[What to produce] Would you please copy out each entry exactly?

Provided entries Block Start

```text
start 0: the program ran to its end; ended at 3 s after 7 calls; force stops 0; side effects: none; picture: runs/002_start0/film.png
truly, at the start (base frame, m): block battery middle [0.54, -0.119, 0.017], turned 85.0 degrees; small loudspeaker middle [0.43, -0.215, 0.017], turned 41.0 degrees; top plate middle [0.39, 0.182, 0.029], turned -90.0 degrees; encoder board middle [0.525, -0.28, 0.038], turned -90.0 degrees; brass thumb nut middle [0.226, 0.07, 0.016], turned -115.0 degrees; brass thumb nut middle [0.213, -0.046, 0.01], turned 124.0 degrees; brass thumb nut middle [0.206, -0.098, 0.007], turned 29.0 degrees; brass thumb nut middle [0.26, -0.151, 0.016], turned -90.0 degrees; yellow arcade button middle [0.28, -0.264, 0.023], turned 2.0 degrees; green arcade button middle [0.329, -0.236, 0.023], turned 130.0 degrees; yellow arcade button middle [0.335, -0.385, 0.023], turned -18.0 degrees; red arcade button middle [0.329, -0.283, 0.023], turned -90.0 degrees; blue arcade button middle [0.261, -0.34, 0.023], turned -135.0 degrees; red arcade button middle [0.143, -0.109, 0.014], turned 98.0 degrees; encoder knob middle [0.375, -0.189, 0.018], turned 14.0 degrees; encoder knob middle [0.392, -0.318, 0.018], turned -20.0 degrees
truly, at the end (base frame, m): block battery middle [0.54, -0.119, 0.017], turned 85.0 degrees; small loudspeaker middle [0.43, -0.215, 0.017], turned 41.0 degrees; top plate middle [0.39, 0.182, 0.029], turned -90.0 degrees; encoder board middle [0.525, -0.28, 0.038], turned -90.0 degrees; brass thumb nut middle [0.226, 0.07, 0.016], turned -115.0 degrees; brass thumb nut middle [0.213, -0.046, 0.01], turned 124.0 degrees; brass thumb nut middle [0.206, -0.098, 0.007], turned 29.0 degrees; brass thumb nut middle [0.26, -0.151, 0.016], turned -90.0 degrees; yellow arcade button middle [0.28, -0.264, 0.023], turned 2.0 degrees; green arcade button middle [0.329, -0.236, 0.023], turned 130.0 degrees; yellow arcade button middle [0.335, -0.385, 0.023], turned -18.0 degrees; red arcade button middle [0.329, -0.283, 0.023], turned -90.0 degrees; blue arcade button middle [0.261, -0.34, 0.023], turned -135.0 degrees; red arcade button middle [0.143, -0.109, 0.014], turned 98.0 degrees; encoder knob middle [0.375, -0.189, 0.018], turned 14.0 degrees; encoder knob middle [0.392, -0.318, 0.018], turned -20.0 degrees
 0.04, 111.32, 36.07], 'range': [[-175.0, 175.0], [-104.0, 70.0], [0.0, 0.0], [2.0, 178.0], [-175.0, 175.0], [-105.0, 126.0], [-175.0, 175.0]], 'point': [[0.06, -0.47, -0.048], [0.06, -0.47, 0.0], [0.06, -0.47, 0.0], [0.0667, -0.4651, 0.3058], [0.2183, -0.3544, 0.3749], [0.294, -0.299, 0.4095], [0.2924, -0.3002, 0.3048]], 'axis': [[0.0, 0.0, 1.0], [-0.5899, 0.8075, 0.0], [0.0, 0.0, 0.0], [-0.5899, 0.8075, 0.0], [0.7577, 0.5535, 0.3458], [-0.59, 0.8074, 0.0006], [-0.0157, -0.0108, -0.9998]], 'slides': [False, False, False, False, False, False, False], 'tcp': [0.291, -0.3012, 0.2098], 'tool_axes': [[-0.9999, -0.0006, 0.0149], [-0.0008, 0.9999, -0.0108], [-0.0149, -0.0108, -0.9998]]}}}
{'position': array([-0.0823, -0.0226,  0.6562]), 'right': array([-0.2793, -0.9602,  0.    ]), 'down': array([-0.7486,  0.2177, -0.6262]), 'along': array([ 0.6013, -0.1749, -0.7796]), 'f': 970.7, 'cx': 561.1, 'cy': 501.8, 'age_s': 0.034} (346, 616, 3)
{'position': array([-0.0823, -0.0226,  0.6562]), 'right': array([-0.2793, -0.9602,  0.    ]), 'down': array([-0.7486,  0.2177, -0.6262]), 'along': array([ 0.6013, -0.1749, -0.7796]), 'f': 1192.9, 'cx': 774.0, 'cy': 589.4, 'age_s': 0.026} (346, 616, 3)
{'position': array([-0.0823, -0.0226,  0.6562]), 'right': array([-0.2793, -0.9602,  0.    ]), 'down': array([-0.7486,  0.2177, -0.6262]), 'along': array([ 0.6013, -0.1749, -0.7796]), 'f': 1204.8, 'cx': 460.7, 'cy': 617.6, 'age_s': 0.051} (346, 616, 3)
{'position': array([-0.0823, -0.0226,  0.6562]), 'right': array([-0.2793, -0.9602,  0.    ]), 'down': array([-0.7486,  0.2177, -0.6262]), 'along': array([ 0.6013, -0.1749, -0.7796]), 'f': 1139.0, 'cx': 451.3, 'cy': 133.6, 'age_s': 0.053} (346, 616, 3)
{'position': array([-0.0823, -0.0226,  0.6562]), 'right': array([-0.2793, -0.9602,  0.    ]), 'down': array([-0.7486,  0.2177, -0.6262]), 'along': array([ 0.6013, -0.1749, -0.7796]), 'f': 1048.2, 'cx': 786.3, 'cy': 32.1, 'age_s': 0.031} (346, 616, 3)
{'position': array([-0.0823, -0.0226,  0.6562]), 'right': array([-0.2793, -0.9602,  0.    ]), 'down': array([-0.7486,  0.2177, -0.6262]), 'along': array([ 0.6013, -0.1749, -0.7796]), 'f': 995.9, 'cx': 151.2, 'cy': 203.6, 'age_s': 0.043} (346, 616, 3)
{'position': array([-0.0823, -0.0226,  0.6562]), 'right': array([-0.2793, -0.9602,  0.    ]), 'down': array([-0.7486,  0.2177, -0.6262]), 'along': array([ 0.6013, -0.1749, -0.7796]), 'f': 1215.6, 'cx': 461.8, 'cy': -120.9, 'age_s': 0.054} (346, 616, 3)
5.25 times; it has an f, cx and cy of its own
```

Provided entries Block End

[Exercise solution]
```text
start 0: the program ran to its end; ended at 3 s after 7 calls; force stops 0; side effects: none; picture: runs/002_start0/film.png
truly, at the start (base frame, m): block battery middle [0.54, -0.119, 0.017], turned 85.0 degrees; small loudspeaker middle [0.43, -0.215, 0.017], turned 41.0 degrees; top plate middle [0.39, 0.182, 0.029], turned -90.0 degrees; encoder board middle [0.525, -0.28, 0.038], turned -90.0 degrees; brass thumb nut middle [0.226, 0.07, 0.016], turned -115.0 degrees; brass thumb nut middle [0.213, -0.046, 0.01], turned 124.0 degrees; brass thumb nut middle [0.206, -0.098, 0.007], turned 29.0 degrees; brass thumb nut middle [0.26, -0.151, 0.016], turned -90.0 degrees; yellow arcade button middle [0.28, -0.264, 0.023], turned 2.0 degrees; green arcade button middle [0.329, -0.236, 0.023], turned 130.0 degrees; yellow arcade button middle [0.335, -0.385, 0.023], turned -18.0 degrees; red arcade button middle [0.329, -0.283, 0.023], turned -90.0 degrees; blue arcade button middle [0.261, -0.34, 0.023], turned -135.0 degrees; red arcade button middle [0.143, -0.109, 0.014], turned 98.0 degrees; encoder knob middle [0.375, -0.189, 0.018], turned 14.0 degrees; encoder knob middle [0.392, -0.318, 0.018], turned -20.0 degrees
truly, at the end (base frame, m): block battery middle [0.54, -0.119, 0.017], turned 85.0 degrees; small loudspeaker middle [0.43, -0.215, 0.017], turned 41.0 degrees; top plate middle [0.39, 0.182, 0.029], turned -90.0 degrees; encoder board middle [0.525, -0.28, 0.038], turned -90.0 degrees; brass thumb nut middle [0.226, 0.07, 0.016], turned -115.0 degrees; brass thumb nut middle [0.213, -0.046, 0.01], turned 124.0 degrees; brass thumb nut middle [0.206, -0.098, 0.007], turned 29.0 degrees; brass thumb nut middle [0.26, -0.151, 0.016], turned -90.0 degrees; yellow arcade button middle [0.28, -0.264, 0.023], turned 2.0 degrees; green arcade button middle [0.329, -0.236, 0.023], turned 130.0 degrees; yellow arcade button middle [0.335, -0.385, 0.023], turned -18.0 degrees; red arcade button middle [0.329, -0.283, 0.023], turned -90.0 degrees; blue arcade button middle [0.261, -0.34, 0.023], turned -135.0 degrees; red arcade button middle [0.143, -0.109, 0.014], turned 98.0 degrees; encoder knob middle [0.375, -0.189, 0.018], turned 14.0 degrees; encoder knob middle [0.392, -0.318, 0.018], turned -20.0 degrees
 0.04, 111.32, 36.07], 'range': [[-175.0, 175.0], [-104.0, 70.0], [0.0, 0.0], [2.0, 178.0], [-175.0, 175.0], [-105.0, 126.0], [-175.0, 175.0]], 'point': [[0.06, -0.47, -0.048], [0.06, -0.47, 0.0], [0.06, -0.47, 0.0], [0.0667, -0.4651, 0.3058], [0.2183, -0.3544, 0.3749], [0.294, -0.299, 0.4095], [0.2924, -0.3002, 0.3048]], 'axis': [[0.0, 0.0, 1.0], [-0.5899, 0.8075, 0.0], [0.0, 0.0, 0.0], [-0.5899, 0.8075, 0.0], [0.7577, 0.5535, 0.3458], [-0.59, 0.8074, 0.0006], [-0.0157, -0.0108, -0.9998]], 'slides': [False, False, False, False, False, False, False], 'tcp': [0.291, -0.3012, 0.2098], 'tool_axes': [[-0.9999, -0.0006, 0.0149], [-0.0008, 0.9999, -0.0108], [-0.0149, -0.0108, -0.9998]]}}}
{'position': array([-0.0823, -0.0226,  0.6562]), 'right': array([-0.2793, -0.9602,  0.    ]), 'down': array([-0.7486,  0.2177, -0.6262]), 'along': array([ 0.6013, -0.1749, -0.7796]), 'f': 970.7, 'cx': 561.1, 'cy': 501.8, 'age_s': 0.034} (346, 616, 3)
{'position': array([-0.0823, -0.0226,  0.6562]), 'right': array([-0.2793, -0.9602,  0.    ]), 'down': array([-0.7486,  0.2177, -0.6262]), 'along': array([ 0.6013, -0.1749, -0.7796]), 'f': 1192.9, 'cx': 774.0, 'cy': 589.4, 'age_s': 0.026} (346, 616, 3)
{'position': array([-0.0823, -0.0226,  0.6562]), 'right': array([-0.2793, -0.9602,  0.    ]), 'down': array([-0.7486,  0.2177, -0.6262]), 'along': array([ 0.6013, -0.1749, -0.7796]), 'f': 1204.8, 'cx': 460.7, 'cy': 617.6, 'age_s': 0.051} (346, 616, 3)
{'position': array([-0.0823, -0.0226,  0.6562]), 'right': array([-0.2793, -0.9602,  0.    ]), 'down': array([-0.7486,  0.2177, -0.6262]), 'along': array([ 0.6013, -0.1749, -0.7796]), 'f': 1139.0, 'cx': 451.3, 'cy': 133.6, 'age_s': 0.053} (346, 616, 3)
{'position': array([-0.0823, -0.0226,  0.6562]), 'right': array([-0.2793, -0.9602,  0.    ]), 'down': array([-0.7486,  0.2177, -0.6262]), 'along': array([ 0.6013, -0.1749, -0.7796]), 'f': 1048.2, 'cx': 786.3, 'cy': 32.1, 'age_s': 0.031} (346, 616, 3)
{'position': array([-0.0823, -0.0226,  0.6562]), 'right': array([-0.2793, -0.9602,  0.    ]), 'down': array([-0.7486,  0.2177, -0.6262]), 'along': array([ 0.6013, -0.1749, -0.7796]), 'f': 995.9, 'cx': 151.2, 'cy': 203.6, 'age_s': 0.043} (346, 616, 3)
{'position': array([-0.0823, -0.0226,  0.6562]), 'right': array([-0.2793, -0.9602,  0.    ]), 'down': array([-0.7486,  0.2177, -0.6262]), 'along': array([ 0.6013, -0.1749, -0.7796]), 'f': 1215.6, 'cx': 461.8, 'cy': -120.9, 'age_s': 0.054} (346, 616, 3)
5.25 times; it has an f, cx and cy of its own
```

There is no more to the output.